While other actresses of her age and accomplishments were willing to retire, Crawford was not. She was not vain about roles, and her career showed surprising strength after the success of Mildred Pierce. That triumph was followed by steady work through the late 1940s. She continued to play an excellent publicity game, staying on good terms with reporters, photographers, and her devoted fan club. She was still quite attractive, trim, and looking taller, as always, than her 5′4″. She had another major success in 1952 with Sudden Fear, a thriller that earned her a third Academy Award nomination (the second

was for Possessed in 1947). The following year, she made her first film for MGM in ten years. Torch Song was essentially a one-woman show, full of song and dance, and shot in Technicolor. One critic said, "Here is Joan Crawford, all over the screen, in command … a real movie star."

In 1955, she married Alfred Steele, head of Pepsi-Cola. He was strong and secure, and although she continued to make movies she began to enjoy a life apart from Hollywood. They bought a huge apartment in New York City, and Crawford began a second career as a Pepsi ambassador. Steele arrived too late to be of much help with Crawford's two elder children, who by that time were troublesome teenagers, but provided her with much needed companionship. When he died suddenly of a heart attack in 1959, after four years of marriage, he left her lonely and also broke. The man who had guided Pepsi through its growth years had not handled his own finances as well. Two days after his death, his widow was elected to fill his vacancy on the Pepsi board of directors. She also accepted a small role in The Best of Everything. She knew she had to work.

It was her idea to make a movie with archrival Bette Davis. Whatever Happened to Baby Jane? grossed nine million dollars in 1962 and became a cult classic that introduced the aging stars to a new generation. Crawford's four final movies were all in same horror genre.

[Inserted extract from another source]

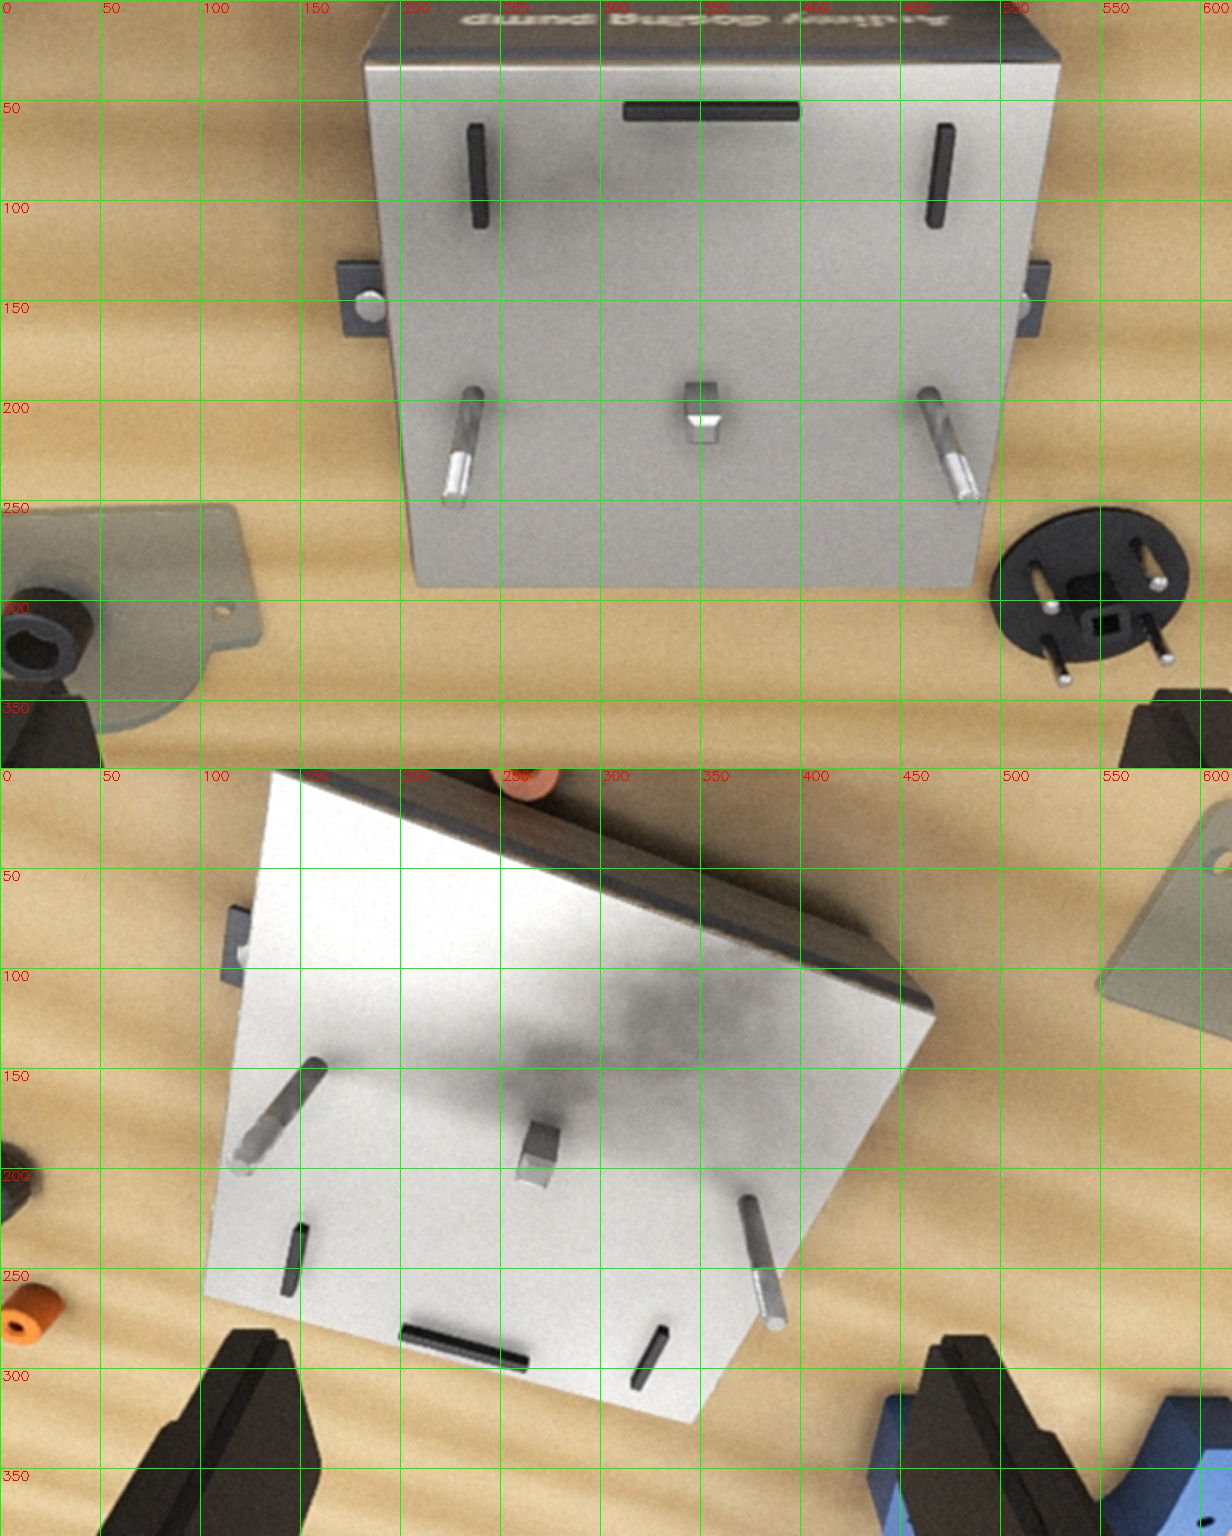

Her last work was in television; she was once directed by a 21-year-old Steven Spielberg for an episode of "Night Gallery." In 1973, at age 65, she was asked to leave her post at Pepsi because of a bitter rivalry with the new boss. The last five years of her life were spent alone in New York, in a smaller and then even smaller apartment. She was close to her two younger children but not her elder ones (the eldest, Christina, wrote a devastating book, Mommie Dearest, which was made into a hit movie.) Crawford enjoyed an active social life until 1974, when an unflattering newspaper photo caused her to decline all further public appearances. On the morning of May 10, 1977, with her weight down to 85 pounds, she rose and prepared breakfast for her maid. Returning to bed to watch soap operas, she called to make sure the breakfast had been eaten, and then she died, most likely of liver cancer, although she had never sought treatment.

sources:

Considine, Shaun. Bette and Joan: The Divine Feud. NY: E.P. Dutton, 1989.

Crawford, Christina. Mommie Dearest. NY: William Morrow, 1978.

Crawford, Joan, with Jane Kesner Ardmore. A Portrait of Joan. NY: Doubleday, 1962.

Friedrich, Otto. City of Nets: A Portrait of Hollywood in the 1940s. NY: Harper and Row, 1986.

Quirk, Lawrence J. The Films of Joan Crawford. Secaucus, NJ: Citadel Press, 1968.

Rothe, Anna, ed. Current Biography 1946. NY: H.W. Wilson, 1946.

Thomas, Bob. Joan Crawford. NY: Simon and Schuster, 1978.